1911 Encyclopædia Britannica/Morhof, Daniel Georg

22112731911 Encyclopædia Britannica, Volume 18 — Morhof, Daniel Georg

MORHOF, DANIEL GEORG (1639–1691), German man of letters, was born at Wismar on the 6th of February 1639. He first studied jurisprudence and then literae humaniores at the university of Rostock, where his elegant Latin versification procured for him in 1660 the chair of poetry.
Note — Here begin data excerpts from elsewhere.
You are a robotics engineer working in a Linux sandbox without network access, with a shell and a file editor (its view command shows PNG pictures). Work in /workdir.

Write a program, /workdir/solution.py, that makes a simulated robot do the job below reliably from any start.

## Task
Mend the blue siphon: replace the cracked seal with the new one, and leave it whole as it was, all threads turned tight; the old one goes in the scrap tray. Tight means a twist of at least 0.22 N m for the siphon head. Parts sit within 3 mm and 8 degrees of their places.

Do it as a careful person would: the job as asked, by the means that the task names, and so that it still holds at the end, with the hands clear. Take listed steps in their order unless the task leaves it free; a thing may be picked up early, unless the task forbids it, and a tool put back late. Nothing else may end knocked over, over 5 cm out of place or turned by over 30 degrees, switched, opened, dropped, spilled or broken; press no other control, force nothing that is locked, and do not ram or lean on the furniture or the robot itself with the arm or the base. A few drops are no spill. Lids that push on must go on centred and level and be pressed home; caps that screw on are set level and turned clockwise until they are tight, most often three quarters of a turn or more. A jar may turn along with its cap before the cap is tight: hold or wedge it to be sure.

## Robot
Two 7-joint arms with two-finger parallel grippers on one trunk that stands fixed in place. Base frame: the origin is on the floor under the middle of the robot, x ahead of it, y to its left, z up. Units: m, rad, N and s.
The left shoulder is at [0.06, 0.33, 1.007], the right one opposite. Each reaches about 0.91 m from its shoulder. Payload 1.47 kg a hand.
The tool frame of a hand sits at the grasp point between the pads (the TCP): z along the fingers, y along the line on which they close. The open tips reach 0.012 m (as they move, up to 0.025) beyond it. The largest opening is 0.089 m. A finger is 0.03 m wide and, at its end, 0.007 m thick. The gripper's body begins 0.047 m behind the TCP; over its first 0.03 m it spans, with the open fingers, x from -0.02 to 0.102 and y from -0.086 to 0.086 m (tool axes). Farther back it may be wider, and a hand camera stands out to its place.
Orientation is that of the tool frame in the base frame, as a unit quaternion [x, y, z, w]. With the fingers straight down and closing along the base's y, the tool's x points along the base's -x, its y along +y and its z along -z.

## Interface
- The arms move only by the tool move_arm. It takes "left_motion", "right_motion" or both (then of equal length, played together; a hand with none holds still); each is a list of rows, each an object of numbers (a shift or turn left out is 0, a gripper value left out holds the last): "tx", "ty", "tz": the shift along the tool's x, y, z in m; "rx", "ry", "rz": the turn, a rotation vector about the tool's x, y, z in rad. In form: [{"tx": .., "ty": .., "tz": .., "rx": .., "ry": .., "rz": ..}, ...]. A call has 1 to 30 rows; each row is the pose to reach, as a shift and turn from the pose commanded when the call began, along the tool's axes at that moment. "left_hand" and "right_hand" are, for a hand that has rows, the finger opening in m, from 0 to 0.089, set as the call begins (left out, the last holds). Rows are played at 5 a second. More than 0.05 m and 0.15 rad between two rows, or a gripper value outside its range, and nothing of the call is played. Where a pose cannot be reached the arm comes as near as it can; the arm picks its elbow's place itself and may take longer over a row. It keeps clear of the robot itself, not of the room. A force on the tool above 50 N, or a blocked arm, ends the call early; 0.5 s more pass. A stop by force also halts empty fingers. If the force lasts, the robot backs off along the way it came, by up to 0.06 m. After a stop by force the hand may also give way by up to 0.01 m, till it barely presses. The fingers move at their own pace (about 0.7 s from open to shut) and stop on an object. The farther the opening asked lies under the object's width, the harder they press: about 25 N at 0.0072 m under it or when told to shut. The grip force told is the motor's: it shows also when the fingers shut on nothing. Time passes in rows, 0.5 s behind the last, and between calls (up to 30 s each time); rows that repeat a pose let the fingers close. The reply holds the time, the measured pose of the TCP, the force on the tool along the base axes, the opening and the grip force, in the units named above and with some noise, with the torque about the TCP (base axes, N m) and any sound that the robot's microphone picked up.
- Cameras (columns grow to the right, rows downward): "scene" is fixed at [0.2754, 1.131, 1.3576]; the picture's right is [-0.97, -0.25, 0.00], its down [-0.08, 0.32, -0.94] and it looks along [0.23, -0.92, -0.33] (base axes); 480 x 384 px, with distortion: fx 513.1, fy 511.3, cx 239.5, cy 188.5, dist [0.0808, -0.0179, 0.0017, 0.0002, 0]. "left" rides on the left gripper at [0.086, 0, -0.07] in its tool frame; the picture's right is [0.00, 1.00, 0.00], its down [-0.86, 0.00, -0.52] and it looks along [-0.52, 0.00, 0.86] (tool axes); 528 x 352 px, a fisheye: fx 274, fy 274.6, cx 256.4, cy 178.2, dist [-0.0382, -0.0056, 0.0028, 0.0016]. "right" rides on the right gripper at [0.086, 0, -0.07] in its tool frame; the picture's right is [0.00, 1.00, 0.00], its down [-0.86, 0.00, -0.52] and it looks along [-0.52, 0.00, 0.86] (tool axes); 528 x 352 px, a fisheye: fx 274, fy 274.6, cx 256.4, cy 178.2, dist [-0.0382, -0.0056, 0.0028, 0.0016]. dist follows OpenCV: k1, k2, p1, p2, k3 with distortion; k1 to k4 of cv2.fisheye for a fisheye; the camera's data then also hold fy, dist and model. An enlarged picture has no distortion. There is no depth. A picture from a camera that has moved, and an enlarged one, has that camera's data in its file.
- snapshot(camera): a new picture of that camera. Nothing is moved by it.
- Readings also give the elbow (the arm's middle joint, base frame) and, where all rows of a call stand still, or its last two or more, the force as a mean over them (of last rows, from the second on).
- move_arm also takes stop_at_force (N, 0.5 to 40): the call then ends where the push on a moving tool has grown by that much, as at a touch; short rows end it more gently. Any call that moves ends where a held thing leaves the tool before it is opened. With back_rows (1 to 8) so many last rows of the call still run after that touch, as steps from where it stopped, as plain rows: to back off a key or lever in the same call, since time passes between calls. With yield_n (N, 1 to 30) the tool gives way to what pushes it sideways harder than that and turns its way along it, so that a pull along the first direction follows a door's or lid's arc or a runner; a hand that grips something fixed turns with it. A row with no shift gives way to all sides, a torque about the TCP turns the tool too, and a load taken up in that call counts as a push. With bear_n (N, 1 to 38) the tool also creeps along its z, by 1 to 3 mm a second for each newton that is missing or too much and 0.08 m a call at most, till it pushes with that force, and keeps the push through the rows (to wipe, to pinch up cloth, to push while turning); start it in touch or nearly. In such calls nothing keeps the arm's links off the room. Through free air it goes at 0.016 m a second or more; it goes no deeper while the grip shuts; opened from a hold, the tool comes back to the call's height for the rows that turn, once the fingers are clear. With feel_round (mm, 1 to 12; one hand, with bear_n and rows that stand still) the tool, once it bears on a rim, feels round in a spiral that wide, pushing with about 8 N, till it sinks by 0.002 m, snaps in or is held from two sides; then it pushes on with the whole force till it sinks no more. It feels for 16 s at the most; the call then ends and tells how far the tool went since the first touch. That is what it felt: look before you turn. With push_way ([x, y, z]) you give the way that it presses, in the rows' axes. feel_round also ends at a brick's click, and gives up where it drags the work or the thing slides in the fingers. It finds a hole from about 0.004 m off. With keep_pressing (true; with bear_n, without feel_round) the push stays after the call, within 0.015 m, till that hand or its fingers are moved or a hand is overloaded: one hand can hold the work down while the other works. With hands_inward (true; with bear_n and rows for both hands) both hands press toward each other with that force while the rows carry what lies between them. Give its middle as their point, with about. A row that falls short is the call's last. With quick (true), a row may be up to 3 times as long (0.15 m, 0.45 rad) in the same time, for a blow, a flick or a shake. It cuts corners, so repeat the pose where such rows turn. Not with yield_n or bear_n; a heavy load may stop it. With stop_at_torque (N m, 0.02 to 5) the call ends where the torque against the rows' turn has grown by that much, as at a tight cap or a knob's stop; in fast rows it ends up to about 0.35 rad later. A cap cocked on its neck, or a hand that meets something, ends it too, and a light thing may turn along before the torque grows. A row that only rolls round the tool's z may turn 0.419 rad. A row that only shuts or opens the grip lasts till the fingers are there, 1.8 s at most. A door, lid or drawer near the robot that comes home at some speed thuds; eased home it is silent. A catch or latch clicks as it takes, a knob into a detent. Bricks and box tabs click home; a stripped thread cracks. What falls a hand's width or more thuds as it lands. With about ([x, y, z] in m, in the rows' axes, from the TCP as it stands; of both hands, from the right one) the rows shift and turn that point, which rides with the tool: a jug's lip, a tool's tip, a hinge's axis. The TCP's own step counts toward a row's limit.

In 1665 he went to the new university of Kiel as professor of eloquence and poetry; this chair he exchanged for that of history in 1673. He died at Lübeck on the 30th of July 1691. Of his numerous writings the most important are Unterricht von der deutschen Sprache und Poesie (1682, 3rd ed., 1718), the first attempt in Germany at a systematic survey of European literature, and Polyhistor, sive de auctorum notitia et rerum commentarii (Lübeck, 1688, not completed till 1707; 4th ed., 1747), a kind of encyclopaedia of the knowledge and learning of his time.

See Eymer, Morhof und sein Polyhistor (in the Xenia Austriaca, Vienna, 1893); and biography by R. v. Liliencron in Allgem. Deutsche Biographie (1885).